Quick read
  • Israel says it struck military targets in western and central Iran early Monday after Iranian missile fire toward Israel.
  • AP reported explosions heard in Isfahan, Karaj, Tabriz and Tehran; Iran also closed airspace around Tehran's main airport.
  • The escalation followed Israeli strikes on Beirut's southern suburbs and Iranian warnings that further Lebanon attacks would draw a response.

Israel says it carried out airstrikes against Iranian military targets early Monday, June 8, after Tehran fired missiles toward Israel in the first direct Iranian bombardment since the fragile April ceasefire.

The Israeli military described the targets only in broad terms, saying the air force struck military sites belonging to Iran in western and central Iran. AP reported that Iranian state television said explosions were heard in Isfahan, Karaj, Tabriz and Tehran, without immediately identifying what had been hit.

The clean read: the strike is confirmed by Israel and reported by major outlets, but the specific target list, damage assessment and casualty picture are still not public.

What happened

The chain began with fighting around Lebanon. Israel struck Beirut's southern suburbs on Sunday after what Israeli officials described as Hezbollah missile fire toward northern Israel. Axios reported that Israel notified the Trump administration ahead of the Beirut strike, while U.S. officials publicly backed Israel's right to self-defense and warned Hezbollah to stop firing.

Iran had warned that attacks on Beirut could trigger retaliation. Later Sunday, Iranian missiles were launched toward Israel. Axios reported that Israeli officials said four missiles were fired from Iran and that air defenses were operating; Iranian state media described additional waves, while Israeli officials said the launches had been intercepted at that stage.

By dawn in Iran, Israel said it had begun striking back. AP reported that Tehran's Imam Khomeini International Airport airspace was closed after the Israeli attack.

What the sources say

AP framed the Monday strikes as attacks that threatened to pull the wider Middle East back toward regional war. The same report said missile alert sirens sounded in Saudi Arabia's Al Kharj governorate, home to Prince Sultan Air Base, which hosts U.S. forces. Saudi state media later said the missile danger had passed.

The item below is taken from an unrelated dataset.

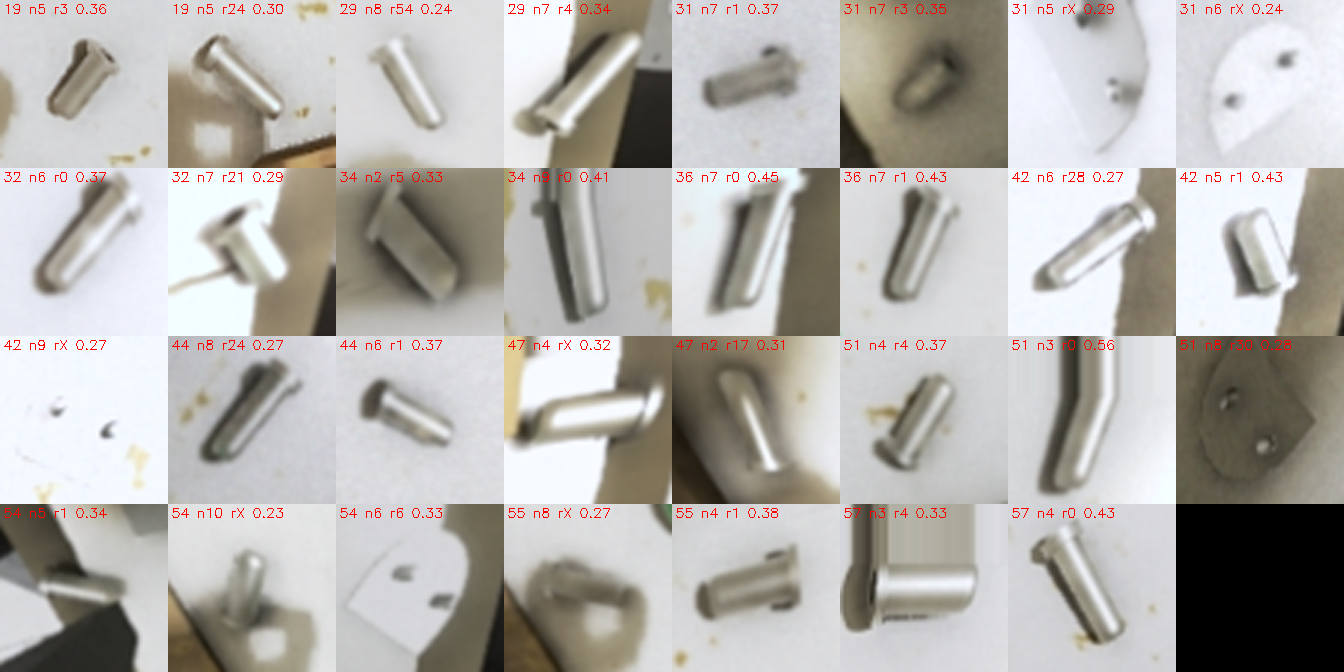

Axios reported that President Donald Trump had called Prime Minister Benjamin Netanyahu and urged him not to retaliate immediately for Iran's missile attack. A senior U.S. official told AP that Trump believed he had convinced Netanyahu to wait, but Israel's Monday morning strike showed the restraint window was short or had collapsed.

Lebanese intelligence officers inspect an unexploded missile in Beirut's southern suburb Image: Lebanese intelligence officers inspect an unexploded missile after an Israeli airstrike in Dahiyeh, Beirut, June 7, 2026 — AP Photo / Hassan Ammar.

What is confirmed

Confirmed: Israel says it struck military targets in western and central Iran. Confirmed: Iran fired missiles toward Israel after Israel struck Beirut's southern suburbs. Confirmed: the exchange happened while U.S.-Iran ceasefire diplomacy was already under strain from Lebanon, Hezbollah activity and wider Gulf security incidents.

Also confirmed: the public information is still thin. Israel has not released a full target list. Iran had not immediately provided a detailed damage report in the early AP account. That means early claims about destroyed facilities, casualty counts or U.S. coordination should be treated as unverified until stronger sourcing appears.

Why it matters

The April ceasefire had already looked narrow: it reduced direct Iran-Israel fighting, but it did not settle Lebanon, Hezbollah, the Strait of Hormuz, U.S.-Iran incidents or the nuclear negotiation. Monday's strike shows how quickly one track can pull the others back into the same war logic.

For Israel, the message is deterrence after Iranian missile fire. For Iran, the message is that Beirut and Hezbollah remain connected to the broader conflict. For Washington, the problem is that every strike makes the negotiation table smaller.

What to watch next

The next useful signals are whether Iran launches another wave, whether Israel publishes target details, whether U.S. forces report any regional defensive actions, and whether Trump publicly criticizes or supports Netanyahu's response.

For now, the story is not "full war has resumed." It is more precise, and more dangerous: the ceasefire is being tested by direct missiles and retaliatory strikes before mediators have repaired the Lebanon file.

NoDechev rating: confirmed escalation, incomplete damage picture. The strike and missile sequence are sourced; the target-level outcome is still developing.

Ready social post

Israel says it struck military targets in western and central Iran after Iranian missile fire. The hard fact is the exchange; the unknowns are target damage, casualties and whether the April ceasefire track can survive the Lebanon-Iran linkage.